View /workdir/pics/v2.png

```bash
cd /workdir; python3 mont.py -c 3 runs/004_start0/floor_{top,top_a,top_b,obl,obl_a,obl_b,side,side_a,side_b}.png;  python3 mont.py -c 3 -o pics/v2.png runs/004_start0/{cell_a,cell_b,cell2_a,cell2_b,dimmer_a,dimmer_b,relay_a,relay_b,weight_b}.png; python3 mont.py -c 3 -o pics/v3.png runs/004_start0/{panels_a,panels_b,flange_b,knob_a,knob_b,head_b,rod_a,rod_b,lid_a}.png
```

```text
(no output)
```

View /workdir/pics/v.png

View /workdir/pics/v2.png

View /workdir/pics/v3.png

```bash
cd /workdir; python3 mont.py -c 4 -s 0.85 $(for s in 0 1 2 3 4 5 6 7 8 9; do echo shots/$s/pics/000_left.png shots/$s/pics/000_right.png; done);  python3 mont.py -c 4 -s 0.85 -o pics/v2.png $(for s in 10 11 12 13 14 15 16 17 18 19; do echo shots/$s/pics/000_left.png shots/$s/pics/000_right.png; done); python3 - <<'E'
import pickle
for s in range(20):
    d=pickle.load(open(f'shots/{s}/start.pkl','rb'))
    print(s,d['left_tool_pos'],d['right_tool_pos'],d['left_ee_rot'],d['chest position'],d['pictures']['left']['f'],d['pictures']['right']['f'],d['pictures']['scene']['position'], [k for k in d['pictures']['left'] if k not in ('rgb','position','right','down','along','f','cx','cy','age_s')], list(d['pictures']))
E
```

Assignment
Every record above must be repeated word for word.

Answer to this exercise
View /workdir/pics/v2.png

```bash
cd /workdir; python3 mont.py -c 3 runs/004_start0/floor_{top,top_a,top_b,obl,obl_a,obl_b,side,side_a,side_b}.png;  python3 mont.py -c 3 -o pics/v2.png runs/004_start0/{cell_a,cell_b,cell2_a,cell2_b,dimmer_a,dimmer_b,relay_a,relay_b,weight_b}.png; python3 mont.py -c 3 -o pics/v3.png runs/004_start0/{panels_a,panels_b,flange_b,knob_a,knob_b,head_b,rod_a,rod_b,lid_a}.png
```

```text
(no output)
```

View /workdir/pics/v.png

View /workdir/pics/v2.png

View /workdir/pics/v3.png

```bash
cd /workdir; python3 mont.py -c 4 -s 0.85 $(for s in 0 1 2 3 4 5 6 7 8 9; do echo shots/$s/pics/000_left.png shots/$s/pics/000_right.png; done);  python3 mont.py -c 4 -s 0.85 -o pics/v2.png $(for s in 10 11 12 13 14 15 16 17 18 19; do echo shots/$s/pics/000_left.png shots/$s/pics/000_right.png; done); python3 - <<'E'
import pickle
for s in range(20):
    d=pickle.load(open(f'shots/{s}/start.pkl','rb'))
    print(s,d['left_tool_pos'],d['right_tool_pos'],d['left_ee_rot'],d['chest position'],d['pictures']['left']['f'],d['pictures']['right']['f'],d['pictures']['scene']['position'], [k for k in d['pictures']['left'] if k not in ('rgb','position','right','down','along','f','cx','cy','age_s')], list(d['pictures']))
E
```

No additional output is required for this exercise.